Dajun Xing et al. J Neurosci. 2011.

Abstract

One of the functions of the cerebral cortex is to increase the selectivity for stimulus features. Finding more about the mechanisms of increased cortical selectivity is important for understanding how the cortex works. Up to now, studies in multiple cortical areas have reported that suppressive mechanisms are involved in feature selectivity. However, the magnitude of the contribution of suppression to tuning selectivity is not yet determined. We use orientation selectivity in macaque primary visual cortex, V1, as an archetypal example of cortical feature selectivity and develop a method to estimate the magnitude of the contribution of suppression to orientation selectivity.

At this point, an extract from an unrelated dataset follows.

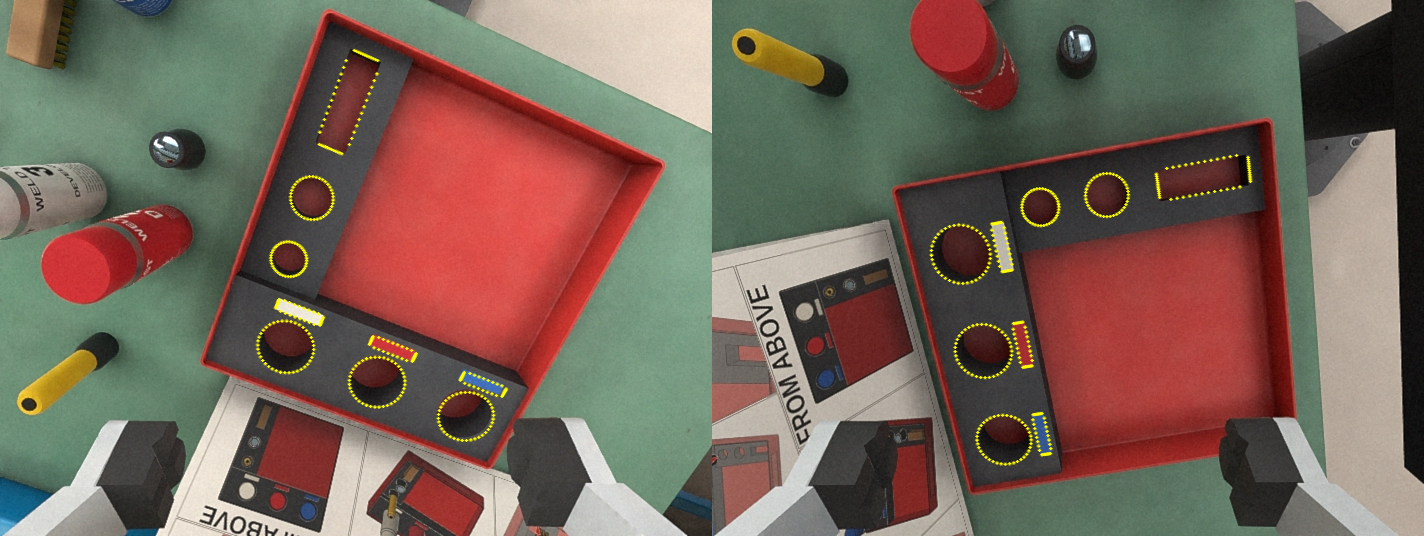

The results show that untuned suppression, one form of cortical suppression, decreases the orthogonal-to-preferred response ratio (O/P ratio) of V1 cells from an average of 0.38 to 0.26. Untuned suppression has an especially large effect on orientation selectivity for highly selective cells (O/P < 0.2). Therefore, untuned suppression is crucial for the generation of highly orientation-selective cells in V1 cortex.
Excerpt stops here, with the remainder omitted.